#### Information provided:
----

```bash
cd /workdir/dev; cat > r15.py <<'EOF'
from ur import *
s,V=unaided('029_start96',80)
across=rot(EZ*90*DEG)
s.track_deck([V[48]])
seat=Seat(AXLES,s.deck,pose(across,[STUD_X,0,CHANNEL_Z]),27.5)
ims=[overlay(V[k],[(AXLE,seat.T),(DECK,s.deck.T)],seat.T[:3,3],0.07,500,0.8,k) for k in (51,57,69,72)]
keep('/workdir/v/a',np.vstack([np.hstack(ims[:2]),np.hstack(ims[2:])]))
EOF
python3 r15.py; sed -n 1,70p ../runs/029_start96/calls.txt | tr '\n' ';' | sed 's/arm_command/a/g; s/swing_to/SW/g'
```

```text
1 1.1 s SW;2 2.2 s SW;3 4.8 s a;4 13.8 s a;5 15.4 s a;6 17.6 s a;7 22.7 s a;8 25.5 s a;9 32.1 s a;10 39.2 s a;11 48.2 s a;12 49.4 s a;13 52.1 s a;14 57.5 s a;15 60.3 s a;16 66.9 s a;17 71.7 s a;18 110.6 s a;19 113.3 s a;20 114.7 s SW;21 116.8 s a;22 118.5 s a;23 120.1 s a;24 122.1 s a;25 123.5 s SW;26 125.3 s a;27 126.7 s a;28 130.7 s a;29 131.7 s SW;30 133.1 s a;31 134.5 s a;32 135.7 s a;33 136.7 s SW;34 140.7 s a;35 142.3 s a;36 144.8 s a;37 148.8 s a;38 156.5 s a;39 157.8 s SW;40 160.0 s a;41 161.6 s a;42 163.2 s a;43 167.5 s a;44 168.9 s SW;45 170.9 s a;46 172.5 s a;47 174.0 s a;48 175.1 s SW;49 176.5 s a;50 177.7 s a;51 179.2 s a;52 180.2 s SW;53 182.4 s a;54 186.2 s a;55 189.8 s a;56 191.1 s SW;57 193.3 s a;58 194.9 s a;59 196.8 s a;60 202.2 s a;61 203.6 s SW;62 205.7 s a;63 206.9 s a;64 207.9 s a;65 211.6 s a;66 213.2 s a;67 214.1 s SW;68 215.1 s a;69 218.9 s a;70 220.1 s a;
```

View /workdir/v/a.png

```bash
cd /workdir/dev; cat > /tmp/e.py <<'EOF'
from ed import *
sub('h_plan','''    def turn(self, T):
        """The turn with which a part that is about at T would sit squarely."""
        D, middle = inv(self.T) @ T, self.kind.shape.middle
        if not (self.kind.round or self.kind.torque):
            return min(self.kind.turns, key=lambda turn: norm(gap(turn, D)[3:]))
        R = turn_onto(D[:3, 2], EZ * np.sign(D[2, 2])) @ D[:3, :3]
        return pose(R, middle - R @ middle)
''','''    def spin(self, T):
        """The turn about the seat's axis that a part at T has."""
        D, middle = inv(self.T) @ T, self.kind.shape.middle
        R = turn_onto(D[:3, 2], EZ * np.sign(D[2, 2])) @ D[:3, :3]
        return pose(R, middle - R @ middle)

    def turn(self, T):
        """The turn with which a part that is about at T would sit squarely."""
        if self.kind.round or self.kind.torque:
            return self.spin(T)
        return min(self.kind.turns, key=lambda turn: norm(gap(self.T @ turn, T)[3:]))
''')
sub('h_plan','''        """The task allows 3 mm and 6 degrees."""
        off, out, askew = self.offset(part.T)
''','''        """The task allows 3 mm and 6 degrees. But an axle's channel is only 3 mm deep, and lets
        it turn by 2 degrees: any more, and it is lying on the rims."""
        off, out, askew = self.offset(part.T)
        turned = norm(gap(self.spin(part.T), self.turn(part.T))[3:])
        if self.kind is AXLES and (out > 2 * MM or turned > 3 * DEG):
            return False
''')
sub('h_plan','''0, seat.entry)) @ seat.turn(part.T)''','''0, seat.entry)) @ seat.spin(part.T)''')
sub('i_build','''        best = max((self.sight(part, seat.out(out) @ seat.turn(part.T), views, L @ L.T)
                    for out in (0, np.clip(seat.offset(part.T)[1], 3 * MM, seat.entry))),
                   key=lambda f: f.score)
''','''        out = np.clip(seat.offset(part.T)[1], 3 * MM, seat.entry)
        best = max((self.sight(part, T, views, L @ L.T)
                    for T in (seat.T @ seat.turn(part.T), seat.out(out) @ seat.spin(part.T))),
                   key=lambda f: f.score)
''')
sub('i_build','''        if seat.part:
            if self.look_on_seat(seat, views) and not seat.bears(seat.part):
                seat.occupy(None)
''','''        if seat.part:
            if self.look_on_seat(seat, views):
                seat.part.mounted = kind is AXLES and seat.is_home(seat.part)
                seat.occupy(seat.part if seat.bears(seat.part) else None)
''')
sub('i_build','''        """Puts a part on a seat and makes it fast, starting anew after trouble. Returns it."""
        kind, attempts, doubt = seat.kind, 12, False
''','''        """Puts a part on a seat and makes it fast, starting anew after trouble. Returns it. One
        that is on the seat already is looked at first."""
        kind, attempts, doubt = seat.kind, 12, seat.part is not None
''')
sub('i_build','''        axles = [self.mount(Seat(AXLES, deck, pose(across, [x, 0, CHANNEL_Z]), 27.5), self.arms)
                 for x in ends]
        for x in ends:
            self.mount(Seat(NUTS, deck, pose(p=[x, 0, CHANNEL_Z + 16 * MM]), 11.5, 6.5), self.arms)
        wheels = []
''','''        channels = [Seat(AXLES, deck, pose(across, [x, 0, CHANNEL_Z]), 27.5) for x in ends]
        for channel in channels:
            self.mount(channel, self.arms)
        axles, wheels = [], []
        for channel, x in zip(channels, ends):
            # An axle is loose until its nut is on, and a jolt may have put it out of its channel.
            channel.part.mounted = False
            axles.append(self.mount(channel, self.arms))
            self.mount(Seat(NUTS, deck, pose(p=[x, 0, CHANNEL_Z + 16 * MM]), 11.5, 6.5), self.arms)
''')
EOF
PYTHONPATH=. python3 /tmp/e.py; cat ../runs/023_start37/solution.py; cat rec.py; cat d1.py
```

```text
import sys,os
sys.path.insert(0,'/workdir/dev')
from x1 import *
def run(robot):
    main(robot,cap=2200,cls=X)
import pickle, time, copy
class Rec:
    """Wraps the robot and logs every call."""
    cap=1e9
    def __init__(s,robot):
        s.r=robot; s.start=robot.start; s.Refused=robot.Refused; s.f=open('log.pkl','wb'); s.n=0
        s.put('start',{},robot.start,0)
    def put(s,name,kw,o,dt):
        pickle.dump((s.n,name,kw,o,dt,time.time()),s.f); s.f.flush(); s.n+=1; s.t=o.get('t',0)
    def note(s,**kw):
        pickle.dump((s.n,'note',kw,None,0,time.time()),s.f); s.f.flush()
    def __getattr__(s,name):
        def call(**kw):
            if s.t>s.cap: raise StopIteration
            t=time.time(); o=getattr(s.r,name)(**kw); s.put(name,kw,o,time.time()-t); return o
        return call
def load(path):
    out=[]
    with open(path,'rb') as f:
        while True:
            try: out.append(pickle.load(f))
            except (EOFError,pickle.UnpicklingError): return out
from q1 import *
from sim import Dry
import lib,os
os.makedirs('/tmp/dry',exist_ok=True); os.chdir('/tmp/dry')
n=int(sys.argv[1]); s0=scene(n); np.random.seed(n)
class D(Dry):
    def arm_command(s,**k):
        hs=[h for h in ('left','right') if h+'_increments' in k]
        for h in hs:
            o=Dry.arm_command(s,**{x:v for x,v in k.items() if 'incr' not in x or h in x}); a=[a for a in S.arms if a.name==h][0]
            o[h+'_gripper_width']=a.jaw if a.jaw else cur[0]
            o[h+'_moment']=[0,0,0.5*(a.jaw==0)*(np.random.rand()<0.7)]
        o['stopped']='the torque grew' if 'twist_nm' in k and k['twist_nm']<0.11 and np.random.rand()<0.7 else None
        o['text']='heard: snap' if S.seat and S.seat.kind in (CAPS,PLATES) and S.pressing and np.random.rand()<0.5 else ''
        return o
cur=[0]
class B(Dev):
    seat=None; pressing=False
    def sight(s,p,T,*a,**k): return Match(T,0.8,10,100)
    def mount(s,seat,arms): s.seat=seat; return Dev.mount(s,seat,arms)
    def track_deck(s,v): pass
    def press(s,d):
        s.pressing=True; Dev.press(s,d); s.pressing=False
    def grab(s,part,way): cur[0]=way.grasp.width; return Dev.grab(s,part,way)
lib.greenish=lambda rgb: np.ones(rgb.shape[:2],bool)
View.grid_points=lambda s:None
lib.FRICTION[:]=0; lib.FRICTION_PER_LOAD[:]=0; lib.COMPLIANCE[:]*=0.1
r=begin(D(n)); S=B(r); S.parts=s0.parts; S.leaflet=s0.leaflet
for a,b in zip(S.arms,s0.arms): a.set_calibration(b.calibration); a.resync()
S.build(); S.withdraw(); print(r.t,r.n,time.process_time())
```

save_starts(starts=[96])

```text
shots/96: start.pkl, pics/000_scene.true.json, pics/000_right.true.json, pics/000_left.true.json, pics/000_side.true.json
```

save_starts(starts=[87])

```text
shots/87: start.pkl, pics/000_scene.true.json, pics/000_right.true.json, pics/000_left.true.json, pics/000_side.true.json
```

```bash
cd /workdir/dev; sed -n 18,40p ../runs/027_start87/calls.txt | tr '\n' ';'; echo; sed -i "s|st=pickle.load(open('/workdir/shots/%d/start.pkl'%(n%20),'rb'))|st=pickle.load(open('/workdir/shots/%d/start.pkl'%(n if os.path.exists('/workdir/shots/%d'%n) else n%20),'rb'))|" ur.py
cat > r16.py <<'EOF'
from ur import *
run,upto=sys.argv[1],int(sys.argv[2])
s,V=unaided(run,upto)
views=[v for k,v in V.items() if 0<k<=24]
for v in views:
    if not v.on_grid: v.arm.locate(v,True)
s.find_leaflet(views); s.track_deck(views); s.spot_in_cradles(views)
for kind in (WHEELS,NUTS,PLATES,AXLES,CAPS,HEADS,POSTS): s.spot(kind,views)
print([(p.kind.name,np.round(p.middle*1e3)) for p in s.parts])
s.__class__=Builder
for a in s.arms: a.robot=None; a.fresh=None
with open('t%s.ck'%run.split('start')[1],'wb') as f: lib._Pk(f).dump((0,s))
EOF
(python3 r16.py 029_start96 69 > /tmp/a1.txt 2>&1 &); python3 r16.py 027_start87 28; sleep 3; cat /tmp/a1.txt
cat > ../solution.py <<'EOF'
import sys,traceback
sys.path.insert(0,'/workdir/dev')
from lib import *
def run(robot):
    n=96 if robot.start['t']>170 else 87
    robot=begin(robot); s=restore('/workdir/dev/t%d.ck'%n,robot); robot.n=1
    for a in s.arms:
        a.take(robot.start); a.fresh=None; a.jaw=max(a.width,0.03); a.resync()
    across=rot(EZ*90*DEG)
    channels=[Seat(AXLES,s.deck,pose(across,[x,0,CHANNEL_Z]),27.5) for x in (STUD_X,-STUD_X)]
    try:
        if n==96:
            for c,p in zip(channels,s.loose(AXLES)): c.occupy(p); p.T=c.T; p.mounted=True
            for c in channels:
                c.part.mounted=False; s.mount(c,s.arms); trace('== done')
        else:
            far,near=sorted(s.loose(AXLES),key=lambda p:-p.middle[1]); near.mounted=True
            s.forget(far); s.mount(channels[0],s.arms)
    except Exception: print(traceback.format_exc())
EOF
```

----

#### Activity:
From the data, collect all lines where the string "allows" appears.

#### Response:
sub('h_plan','''        """The task allows 3 mm and 6 degrees."""
''','''        """The task allows 3 mm and 6 degrees. But an axle's channel is only 3 mm deep, and lets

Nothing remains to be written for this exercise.